Sementara itu, Penerimaan Negara Pajak (PNBP) juga tumbuh tinggi. Relisasinya mencapai Rp315,4 triliun, tumbuh 34,5 persen dibandingkan akhir Oktober 2017.

Ironisnya, lanjut mantan Direktur Pelaksana Bank Dunia itu banyak pihak yang menuntut pemerintah menyediakan fasilitas dan kualitas hidup seperti negara maju lainnya. Menkeu mencontohkan negara-negara Nordik, seperti Finlandia, Swiss, Norwegia, dan Denmark ternyata masyarakat membayar pajak sampai 70 persen dari pendapatannya.

Perempuan yang disapa Ani itu menyadari upaya untuk rasio pajak tidak mudah. Apalagi ada kebutuhan besar untuk melakukan pembangunan secara besar-besaran. Hal ini tentu membutuhkan anggaran besar. Salah satu sumber anggaran yakni penerimaan pajak.

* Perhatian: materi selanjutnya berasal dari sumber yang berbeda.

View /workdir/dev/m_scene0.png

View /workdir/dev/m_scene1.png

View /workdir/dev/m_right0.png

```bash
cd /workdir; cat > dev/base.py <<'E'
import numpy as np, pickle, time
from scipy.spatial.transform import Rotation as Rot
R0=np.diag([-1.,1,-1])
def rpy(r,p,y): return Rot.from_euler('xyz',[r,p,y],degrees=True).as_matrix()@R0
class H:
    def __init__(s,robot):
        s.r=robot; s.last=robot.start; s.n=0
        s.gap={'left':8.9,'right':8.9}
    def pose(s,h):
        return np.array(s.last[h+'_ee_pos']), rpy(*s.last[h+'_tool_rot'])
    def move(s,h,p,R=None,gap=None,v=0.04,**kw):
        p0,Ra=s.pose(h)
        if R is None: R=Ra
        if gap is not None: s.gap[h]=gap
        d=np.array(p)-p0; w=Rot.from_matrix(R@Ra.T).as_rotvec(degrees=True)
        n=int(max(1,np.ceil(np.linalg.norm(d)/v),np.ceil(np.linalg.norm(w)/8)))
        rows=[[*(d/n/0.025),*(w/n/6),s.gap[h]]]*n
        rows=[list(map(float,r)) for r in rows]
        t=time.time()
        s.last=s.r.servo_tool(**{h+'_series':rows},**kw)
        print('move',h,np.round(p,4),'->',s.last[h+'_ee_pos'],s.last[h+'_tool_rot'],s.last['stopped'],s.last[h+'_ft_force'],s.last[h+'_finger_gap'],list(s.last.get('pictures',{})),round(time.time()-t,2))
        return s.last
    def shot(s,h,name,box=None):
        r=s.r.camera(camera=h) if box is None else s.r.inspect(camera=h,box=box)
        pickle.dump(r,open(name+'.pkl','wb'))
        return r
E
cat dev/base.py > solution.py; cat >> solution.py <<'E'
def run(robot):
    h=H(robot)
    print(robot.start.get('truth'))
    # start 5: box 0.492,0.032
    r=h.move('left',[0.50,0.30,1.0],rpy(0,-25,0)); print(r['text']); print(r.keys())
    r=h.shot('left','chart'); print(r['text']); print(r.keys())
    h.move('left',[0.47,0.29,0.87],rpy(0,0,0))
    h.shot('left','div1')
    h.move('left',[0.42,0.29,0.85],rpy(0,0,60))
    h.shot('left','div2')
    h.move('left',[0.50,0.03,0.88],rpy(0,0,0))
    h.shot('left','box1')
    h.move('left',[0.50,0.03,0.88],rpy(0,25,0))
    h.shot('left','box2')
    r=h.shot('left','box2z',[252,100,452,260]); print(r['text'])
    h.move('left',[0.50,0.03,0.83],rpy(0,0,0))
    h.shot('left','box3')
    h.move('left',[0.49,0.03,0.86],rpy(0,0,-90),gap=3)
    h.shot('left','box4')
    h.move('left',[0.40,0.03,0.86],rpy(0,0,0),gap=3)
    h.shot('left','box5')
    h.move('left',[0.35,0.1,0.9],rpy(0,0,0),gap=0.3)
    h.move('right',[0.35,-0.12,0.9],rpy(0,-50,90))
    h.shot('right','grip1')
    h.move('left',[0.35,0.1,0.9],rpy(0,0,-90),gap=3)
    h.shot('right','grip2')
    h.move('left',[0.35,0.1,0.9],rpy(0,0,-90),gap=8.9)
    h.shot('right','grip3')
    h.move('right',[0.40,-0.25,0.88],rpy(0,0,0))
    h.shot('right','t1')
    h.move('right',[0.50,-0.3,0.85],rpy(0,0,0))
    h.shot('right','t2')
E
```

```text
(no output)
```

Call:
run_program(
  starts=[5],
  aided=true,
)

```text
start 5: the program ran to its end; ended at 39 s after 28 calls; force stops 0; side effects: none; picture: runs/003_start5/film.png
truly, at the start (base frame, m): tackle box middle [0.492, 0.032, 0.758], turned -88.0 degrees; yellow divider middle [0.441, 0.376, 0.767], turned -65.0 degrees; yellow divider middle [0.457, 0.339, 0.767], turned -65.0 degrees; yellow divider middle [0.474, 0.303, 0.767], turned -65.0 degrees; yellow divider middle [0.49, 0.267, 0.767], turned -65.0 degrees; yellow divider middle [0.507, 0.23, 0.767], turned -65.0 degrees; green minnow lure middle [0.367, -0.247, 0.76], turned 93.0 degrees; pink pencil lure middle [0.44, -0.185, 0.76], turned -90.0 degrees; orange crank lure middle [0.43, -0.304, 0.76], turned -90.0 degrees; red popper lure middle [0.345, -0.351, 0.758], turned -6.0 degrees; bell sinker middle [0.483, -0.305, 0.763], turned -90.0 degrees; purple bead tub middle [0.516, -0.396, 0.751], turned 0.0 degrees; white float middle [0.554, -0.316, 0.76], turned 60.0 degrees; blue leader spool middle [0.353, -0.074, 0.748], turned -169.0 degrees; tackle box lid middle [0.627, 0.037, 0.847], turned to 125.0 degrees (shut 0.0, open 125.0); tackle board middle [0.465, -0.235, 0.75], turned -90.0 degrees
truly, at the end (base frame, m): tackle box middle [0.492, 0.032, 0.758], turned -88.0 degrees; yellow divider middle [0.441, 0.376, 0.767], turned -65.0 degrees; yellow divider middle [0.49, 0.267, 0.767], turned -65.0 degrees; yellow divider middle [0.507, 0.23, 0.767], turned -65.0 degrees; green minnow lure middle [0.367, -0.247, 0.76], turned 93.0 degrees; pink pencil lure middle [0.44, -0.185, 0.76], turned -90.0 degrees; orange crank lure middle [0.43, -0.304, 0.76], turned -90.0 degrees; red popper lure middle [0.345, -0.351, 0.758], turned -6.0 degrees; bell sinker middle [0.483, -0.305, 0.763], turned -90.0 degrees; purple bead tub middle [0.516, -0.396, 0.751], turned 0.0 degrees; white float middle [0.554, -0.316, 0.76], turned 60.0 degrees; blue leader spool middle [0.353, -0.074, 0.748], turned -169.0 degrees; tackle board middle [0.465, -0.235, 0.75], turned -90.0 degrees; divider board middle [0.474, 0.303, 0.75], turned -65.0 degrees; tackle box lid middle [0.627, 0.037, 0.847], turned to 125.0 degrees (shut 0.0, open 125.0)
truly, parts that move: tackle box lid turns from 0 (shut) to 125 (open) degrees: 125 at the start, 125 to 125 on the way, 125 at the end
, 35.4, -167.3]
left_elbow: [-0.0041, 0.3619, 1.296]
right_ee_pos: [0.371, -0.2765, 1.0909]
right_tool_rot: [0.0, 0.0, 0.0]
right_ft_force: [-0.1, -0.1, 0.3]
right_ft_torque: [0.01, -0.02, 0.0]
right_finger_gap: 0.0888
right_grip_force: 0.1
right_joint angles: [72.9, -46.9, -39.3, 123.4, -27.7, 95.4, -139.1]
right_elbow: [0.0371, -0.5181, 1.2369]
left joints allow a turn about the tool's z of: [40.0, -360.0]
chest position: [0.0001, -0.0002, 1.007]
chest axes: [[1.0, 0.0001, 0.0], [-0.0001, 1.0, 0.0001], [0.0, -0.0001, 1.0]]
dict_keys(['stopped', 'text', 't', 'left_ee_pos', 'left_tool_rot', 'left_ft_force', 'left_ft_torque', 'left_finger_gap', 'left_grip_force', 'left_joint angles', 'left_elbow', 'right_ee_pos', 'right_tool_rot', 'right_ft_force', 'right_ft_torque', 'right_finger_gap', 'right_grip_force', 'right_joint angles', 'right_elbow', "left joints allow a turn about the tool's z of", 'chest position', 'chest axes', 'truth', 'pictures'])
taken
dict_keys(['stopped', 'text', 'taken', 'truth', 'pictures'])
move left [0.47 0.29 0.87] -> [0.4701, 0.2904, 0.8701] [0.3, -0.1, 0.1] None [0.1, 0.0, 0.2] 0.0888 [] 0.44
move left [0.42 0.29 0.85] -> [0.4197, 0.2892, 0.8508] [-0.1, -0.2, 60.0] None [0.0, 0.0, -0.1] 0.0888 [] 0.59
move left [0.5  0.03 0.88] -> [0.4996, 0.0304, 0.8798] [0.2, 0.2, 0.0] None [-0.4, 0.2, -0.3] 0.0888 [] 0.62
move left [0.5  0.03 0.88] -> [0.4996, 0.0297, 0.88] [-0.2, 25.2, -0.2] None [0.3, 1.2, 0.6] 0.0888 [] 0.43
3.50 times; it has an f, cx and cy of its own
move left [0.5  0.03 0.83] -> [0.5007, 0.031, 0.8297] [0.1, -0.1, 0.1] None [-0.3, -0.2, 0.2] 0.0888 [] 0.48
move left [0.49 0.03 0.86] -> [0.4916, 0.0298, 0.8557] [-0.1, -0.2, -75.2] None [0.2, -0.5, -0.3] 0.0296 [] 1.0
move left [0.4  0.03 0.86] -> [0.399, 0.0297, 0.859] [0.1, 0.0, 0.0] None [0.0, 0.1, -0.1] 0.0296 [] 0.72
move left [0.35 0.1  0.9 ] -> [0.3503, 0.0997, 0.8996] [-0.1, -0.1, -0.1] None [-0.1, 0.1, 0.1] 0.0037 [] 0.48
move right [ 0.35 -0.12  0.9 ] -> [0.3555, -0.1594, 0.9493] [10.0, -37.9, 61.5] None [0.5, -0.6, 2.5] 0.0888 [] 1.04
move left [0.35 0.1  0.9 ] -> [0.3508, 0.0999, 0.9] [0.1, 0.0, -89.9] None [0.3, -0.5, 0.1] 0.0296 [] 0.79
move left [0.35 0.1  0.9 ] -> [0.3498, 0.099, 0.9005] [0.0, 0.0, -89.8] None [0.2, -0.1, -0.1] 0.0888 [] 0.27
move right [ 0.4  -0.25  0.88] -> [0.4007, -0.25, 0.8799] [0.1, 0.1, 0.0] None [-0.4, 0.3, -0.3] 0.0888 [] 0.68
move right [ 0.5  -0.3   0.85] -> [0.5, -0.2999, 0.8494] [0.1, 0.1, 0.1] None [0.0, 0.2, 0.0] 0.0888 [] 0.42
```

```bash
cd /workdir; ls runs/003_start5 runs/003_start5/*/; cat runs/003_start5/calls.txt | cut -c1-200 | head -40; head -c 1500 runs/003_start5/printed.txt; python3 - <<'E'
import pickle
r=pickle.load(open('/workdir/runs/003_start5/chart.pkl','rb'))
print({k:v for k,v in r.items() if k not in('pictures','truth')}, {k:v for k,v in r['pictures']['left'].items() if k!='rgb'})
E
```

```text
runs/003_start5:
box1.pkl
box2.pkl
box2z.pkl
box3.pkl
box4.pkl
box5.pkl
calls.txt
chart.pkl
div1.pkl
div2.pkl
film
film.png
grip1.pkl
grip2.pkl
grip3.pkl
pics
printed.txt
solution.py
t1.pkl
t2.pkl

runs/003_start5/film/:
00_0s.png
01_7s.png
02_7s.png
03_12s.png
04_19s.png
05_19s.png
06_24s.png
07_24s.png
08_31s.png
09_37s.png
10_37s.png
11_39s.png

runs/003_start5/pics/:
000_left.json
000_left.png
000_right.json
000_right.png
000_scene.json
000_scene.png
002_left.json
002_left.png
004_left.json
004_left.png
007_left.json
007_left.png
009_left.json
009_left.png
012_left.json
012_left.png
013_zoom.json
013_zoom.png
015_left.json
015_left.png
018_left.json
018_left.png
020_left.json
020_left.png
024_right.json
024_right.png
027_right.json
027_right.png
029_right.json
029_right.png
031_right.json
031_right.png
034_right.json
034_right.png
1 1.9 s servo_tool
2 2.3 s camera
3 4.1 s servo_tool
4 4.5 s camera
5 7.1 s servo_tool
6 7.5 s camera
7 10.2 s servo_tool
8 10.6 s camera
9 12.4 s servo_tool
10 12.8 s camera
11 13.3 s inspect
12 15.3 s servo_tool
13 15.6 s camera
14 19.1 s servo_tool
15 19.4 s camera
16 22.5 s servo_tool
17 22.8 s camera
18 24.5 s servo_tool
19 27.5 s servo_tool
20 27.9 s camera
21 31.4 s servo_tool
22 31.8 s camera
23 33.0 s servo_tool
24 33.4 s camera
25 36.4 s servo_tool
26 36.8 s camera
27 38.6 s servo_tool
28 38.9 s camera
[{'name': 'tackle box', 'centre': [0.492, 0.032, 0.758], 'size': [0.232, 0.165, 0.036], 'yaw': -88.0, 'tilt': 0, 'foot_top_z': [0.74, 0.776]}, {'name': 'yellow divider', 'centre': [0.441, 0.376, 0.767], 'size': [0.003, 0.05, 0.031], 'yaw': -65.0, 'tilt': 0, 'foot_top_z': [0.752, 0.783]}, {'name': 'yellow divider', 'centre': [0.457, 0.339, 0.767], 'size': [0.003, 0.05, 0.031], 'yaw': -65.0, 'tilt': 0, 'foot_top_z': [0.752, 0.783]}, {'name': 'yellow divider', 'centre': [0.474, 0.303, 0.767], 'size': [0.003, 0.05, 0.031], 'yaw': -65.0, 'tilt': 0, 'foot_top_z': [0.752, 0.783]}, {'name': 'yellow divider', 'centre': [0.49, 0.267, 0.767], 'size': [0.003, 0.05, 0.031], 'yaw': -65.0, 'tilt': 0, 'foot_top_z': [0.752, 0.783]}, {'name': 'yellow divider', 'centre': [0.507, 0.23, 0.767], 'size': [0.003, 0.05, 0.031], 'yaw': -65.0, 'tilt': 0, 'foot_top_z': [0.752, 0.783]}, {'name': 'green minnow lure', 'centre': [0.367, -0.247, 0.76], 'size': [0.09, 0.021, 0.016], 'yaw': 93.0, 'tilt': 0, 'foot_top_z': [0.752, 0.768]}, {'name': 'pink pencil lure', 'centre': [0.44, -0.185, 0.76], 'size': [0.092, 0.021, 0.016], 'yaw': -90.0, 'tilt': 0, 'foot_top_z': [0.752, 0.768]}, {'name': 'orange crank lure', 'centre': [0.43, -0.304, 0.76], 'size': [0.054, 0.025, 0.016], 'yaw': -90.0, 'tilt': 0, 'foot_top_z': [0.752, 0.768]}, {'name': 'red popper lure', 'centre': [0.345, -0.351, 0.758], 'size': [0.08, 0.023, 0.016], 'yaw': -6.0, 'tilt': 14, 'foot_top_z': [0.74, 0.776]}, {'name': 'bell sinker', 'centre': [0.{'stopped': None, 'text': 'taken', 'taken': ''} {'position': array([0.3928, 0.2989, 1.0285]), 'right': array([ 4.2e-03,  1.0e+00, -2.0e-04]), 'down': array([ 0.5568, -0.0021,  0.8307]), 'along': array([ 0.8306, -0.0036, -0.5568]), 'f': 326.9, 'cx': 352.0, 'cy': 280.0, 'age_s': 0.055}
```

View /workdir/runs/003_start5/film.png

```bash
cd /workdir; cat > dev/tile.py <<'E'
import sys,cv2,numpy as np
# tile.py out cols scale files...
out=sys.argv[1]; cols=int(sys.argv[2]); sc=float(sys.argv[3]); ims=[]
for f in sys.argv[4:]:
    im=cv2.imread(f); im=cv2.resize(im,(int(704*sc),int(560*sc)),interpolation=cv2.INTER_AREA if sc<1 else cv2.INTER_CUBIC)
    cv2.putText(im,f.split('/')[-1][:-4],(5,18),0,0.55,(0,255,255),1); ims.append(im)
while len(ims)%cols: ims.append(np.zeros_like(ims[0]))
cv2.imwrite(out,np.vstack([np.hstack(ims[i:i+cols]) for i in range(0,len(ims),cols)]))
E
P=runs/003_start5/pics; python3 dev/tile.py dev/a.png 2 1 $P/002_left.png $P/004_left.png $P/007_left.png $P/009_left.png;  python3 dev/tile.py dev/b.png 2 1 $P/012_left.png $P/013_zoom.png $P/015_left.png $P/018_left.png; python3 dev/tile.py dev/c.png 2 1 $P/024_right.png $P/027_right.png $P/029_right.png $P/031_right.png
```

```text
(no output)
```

Namun upaya mengoptimalkan penerimaan perpajakan juga tak bisa dilakukan dengan perhitungan tertentu.
“Kami disuruh melayani, tapi kami disuruh tax rasio-nya naik. Kami diminta supaya defesit turun dan belanja banyak, tapi kami (dikritik) tidak boleh utang. Jadi hidup saya sudah cukup terlatih melakukan hal yang itu,” ucap Sri Mulyani.